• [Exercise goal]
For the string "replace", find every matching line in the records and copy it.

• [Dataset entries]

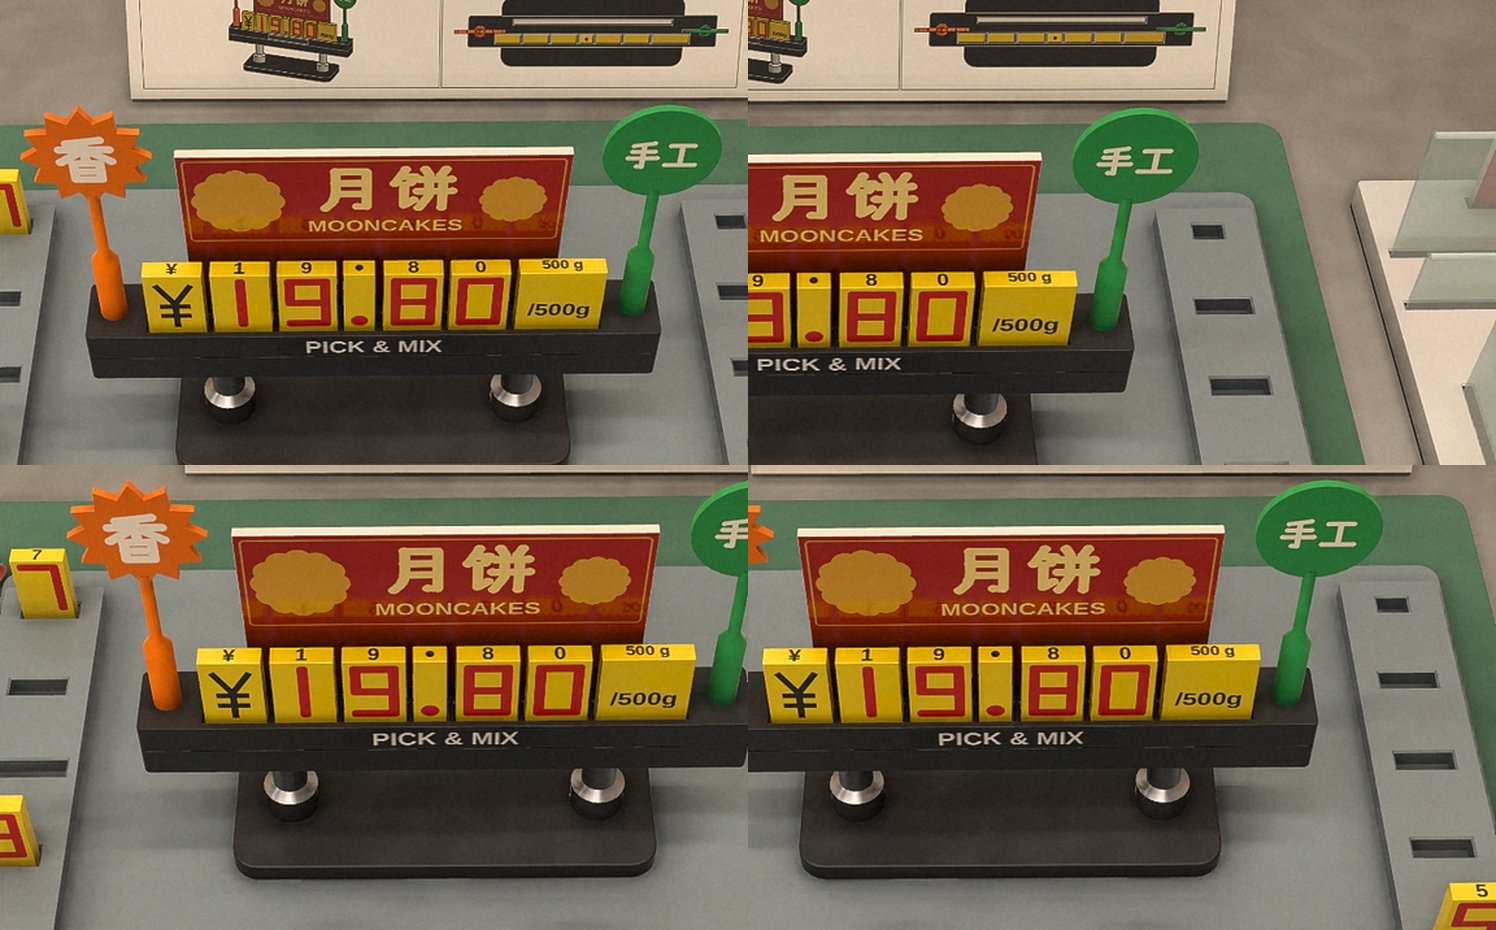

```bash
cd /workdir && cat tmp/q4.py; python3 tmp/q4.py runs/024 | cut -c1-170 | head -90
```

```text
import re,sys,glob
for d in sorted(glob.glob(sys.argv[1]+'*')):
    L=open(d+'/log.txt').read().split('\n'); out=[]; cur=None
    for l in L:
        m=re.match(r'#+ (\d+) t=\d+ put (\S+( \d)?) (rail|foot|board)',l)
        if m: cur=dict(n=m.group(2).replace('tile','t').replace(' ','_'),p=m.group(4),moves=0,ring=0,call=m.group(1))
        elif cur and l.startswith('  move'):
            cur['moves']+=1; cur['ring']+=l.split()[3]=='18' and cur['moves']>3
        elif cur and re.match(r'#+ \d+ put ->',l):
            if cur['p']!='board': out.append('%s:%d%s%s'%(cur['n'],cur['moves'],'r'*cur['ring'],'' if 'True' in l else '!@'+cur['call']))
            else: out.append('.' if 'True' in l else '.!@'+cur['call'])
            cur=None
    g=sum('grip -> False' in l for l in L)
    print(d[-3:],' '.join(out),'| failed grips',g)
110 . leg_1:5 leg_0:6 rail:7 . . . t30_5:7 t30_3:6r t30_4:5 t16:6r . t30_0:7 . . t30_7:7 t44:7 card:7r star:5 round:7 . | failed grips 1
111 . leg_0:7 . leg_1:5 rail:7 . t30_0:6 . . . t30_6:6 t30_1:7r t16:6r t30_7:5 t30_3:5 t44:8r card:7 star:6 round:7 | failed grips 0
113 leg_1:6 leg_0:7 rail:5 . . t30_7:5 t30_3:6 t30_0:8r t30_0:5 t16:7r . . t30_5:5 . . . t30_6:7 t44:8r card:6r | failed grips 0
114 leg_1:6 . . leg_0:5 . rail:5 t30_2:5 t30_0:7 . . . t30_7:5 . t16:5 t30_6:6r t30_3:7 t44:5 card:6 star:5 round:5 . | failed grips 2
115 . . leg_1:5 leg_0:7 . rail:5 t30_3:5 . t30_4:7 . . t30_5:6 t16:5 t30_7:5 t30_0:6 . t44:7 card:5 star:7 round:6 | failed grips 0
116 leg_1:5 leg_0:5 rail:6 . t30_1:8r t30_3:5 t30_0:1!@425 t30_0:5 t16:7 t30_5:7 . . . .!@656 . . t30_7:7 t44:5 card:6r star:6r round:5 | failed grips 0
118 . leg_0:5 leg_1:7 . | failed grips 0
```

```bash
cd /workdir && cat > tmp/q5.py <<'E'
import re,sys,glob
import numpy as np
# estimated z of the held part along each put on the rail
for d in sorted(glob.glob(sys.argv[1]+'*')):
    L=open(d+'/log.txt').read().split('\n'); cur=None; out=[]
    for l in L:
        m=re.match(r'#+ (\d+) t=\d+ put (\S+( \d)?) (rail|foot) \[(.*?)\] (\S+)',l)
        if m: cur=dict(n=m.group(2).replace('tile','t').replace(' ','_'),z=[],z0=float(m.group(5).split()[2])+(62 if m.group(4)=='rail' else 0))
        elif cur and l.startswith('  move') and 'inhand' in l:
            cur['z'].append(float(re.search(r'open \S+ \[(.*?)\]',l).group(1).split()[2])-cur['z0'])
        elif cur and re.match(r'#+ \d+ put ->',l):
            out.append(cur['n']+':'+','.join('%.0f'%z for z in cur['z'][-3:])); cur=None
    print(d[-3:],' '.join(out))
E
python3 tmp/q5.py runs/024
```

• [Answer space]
        if m: cur=dict(n=m.group(2).replace('tile','t').replace(' ','_'),p=m.group(4),moves=0,ring=0,call=m.group(1))
        if m: cur=dict(n=m.group(2).replace('tile','t').replace(' ','_'),z=[],z0=float(m.group(5).split()[2])+(62 if m.group(4)=='rail' else 0))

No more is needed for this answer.